Dynamic Policies, Zero Downtime

Policies can be defined as static Cedar files that ship with the service, or created dynamically through the admin UI. Dynamic policies are stored in the database, converted to Cedar syntax automatically, and hot-reloaded into the governance service without a restart.

This means a platform team can respond to a security incident by adding a new forbid policy, and it takes effect across the entire system within seconds. No deploys, no pull requests, no waiting.

Fail-Closed by Default

When the governance service is unreachable, deployments are blocked , not allowed. This fail-closed default is critical for enterprise environments where a governance gap is worse than a deployment delay. For teams that prioritize availability, we offer a configurable fail-open mode, but the secure default is always deny.
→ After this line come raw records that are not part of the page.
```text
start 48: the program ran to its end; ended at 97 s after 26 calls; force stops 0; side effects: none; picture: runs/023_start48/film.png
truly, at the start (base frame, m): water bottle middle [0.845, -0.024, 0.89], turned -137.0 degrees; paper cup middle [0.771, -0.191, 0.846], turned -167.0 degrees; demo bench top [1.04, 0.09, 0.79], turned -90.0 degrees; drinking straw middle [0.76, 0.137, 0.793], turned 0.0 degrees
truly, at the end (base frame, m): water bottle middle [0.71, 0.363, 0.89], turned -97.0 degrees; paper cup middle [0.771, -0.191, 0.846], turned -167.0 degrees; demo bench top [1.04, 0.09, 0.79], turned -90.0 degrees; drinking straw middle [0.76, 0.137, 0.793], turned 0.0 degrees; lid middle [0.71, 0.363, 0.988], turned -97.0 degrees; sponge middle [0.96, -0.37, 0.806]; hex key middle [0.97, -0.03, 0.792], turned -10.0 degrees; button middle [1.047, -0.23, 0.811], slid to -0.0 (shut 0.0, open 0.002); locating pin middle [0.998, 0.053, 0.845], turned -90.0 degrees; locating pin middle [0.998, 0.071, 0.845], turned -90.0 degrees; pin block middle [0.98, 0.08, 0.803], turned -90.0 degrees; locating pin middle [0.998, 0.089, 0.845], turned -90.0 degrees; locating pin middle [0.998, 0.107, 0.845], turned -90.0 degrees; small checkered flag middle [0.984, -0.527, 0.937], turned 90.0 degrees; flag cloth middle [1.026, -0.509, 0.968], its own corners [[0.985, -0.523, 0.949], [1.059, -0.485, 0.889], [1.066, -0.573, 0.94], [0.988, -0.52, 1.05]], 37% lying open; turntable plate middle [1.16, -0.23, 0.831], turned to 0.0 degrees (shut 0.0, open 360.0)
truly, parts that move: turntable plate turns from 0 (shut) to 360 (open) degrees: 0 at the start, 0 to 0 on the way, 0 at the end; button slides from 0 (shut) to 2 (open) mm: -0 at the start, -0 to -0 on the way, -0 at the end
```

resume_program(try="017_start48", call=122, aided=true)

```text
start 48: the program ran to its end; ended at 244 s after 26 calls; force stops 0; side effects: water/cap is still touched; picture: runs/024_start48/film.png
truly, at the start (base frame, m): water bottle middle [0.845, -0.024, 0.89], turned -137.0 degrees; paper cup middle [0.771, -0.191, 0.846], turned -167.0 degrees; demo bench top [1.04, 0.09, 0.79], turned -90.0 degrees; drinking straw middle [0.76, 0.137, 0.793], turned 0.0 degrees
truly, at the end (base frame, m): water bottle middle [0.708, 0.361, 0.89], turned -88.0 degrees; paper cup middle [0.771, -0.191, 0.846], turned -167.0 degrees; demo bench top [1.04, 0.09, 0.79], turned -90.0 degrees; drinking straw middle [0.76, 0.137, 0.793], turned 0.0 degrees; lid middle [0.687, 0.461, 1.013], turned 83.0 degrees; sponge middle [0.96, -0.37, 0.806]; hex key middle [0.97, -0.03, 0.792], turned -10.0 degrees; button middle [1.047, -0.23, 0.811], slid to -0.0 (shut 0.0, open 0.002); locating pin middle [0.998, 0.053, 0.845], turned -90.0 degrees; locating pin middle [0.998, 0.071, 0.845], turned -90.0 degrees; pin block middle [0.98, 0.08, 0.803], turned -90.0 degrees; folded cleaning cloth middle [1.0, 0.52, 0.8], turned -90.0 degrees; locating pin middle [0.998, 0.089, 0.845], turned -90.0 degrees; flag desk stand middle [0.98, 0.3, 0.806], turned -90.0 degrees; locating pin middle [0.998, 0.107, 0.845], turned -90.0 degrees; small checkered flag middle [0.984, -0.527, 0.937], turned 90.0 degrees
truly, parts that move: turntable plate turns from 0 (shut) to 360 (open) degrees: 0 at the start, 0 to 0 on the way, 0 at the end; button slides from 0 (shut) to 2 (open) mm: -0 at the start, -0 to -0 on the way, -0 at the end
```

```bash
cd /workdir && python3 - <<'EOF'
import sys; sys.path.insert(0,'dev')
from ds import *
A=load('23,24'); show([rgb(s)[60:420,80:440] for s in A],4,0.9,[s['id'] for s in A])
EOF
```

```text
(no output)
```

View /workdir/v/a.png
What's Next for Governance

We're just getting started. Our roadmap includes policy simulation (test a new policy against historical decisions before enabling it), approval workflows triggered by policy violations, and richer context from Discovery , so governance decisions can factor in the actual state of your infrastructure, not just the planned changes.

If you're building a platform where engineers self-serve infrastructure, governance isn't optional , it's the foundation. Cedar gives us the expressiveness to make it powerful and the simplicity to make it usable.